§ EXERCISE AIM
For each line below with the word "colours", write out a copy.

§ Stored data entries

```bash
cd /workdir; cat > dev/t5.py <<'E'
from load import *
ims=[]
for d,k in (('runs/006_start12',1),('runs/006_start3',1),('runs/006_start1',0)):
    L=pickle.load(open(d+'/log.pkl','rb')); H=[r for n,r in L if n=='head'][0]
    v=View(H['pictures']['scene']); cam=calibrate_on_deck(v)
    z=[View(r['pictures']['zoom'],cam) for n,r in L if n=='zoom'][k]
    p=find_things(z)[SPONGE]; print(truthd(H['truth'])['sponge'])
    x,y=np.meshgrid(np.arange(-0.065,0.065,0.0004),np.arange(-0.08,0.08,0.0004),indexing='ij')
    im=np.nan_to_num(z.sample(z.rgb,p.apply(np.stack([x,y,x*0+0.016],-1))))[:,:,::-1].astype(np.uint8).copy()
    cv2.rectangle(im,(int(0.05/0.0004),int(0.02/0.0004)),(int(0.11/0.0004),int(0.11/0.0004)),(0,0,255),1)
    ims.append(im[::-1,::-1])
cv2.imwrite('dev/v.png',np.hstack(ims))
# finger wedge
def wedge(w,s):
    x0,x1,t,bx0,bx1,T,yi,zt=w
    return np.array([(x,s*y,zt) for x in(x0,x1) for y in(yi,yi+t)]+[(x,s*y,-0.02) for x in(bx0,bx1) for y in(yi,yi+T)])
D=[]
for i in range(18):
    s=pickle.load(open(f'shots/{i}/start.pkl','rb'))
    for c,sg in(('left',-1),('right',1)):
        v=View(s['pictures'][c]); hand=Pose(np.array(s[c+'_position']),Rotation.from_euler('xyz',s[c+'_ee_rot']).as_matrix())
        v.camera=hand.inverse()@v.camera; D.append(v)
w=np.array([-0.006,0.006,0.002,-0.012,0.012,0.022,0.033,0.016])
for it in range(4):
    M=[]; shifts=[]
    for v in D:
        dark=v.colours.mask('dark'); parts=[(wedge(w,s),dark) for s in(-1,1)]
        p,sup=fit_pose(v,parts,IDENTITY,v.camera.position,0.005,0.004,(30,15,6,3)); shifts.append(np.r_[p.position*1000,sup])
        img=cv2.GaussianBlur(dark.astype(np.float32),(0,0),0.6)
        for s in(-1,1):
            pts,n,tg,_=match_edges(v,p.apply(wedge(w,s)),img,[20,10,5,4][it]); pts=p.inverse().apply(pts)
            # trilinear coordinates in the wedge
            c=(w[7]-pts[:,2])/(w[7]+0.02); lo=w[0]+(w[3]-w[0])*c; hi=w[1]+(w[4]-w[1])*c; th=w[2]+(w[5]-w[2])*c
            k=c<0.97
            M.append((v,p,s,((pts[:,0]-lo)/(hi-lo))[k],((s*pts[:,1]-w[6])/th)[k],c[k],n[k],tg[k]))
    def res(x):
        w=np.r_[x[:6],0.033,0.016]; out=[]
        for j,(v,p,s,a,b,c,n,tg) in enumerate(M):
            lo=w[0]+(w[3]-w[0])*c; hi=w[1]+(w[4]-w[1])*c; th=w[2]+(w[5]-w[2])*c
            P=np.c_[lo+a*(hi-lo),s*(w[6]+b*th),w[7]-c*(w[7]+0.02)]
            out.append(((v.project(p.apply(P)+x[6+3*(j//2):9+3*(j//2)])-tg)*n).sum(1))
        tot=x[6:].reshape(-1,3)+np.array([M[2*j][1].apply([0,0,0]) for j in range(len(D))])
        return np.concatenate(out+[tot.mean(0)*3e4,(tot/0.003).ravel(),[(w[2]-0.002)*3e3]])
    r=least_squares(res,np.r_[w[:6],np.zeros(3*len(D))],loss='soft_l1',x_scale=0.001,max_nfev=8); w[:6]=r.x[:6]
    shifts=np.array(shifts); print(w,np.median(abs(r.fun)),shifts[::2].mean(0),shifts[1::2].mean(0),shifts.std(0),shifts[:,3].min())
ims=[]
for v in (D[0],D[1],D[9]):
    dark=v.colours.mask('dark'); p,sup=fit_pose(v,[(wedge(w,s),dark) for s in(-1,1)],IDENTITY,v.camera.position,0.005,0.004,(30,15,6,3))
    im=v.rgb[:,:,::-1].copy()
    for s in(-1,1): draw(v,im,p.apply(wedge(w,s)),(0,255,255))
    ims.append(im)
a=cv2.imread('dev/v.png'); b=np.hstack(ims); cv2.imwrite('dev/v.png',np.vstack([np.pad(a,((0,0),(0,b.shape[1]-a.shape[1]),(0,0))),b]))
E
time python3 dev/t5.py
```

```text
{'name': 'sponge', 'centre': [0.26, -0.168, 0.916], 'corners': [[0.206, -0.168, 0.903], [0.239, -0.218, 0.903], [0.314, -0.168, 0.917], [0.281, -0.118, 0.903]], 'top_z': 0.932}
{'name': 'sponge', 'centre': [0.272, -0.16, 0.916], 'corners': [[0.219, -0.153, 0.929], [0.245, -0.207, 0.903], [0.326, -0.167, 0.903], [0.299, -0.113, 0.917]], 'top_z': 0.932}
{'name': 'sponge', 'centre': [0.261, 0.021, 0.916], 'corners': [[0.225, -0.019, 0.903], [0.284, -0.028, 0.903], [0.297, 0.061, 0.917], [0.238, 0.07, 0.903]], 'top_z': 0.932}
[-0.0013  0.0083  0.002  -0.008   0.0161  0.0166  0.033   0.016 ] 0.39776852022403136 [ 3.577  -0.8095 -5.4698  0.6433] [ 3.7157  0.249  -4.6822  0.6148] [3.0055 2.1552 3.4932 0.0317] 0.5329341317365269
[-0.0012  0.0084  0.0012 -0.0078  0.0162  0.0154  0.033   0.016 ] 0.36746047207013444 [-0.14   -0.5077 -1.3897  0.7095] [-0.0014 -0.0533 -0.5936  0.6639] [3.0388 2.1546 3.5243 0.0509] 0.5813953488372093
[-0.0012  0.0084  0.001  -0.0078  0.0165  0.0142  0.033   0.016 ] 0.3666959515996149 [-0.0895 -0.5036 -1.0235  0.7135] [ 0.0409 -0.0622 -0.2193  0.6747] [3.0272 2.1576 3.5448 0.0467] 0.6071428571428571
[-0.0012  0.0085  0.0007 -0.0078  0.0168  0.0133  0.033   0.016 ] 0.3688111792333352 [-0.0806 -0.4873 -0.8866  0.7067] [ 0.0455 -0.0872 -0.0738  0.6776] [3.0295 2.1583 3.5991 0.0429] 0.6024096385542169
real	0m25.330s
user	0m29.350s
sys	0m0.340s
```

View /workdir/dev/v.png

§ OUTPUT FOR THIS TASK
        dark=v.colours.mask('dark'); parts=[(wedge(w,s),dark) for s in(-1,1)]
    dark=v.colours.mask('dark'); p,sup=fit_pose(v,[(wedge(w,s),dark) for s in(-1,1)],IDENTITY,v.camera.position,0.005,0.004,(30,15,6,3))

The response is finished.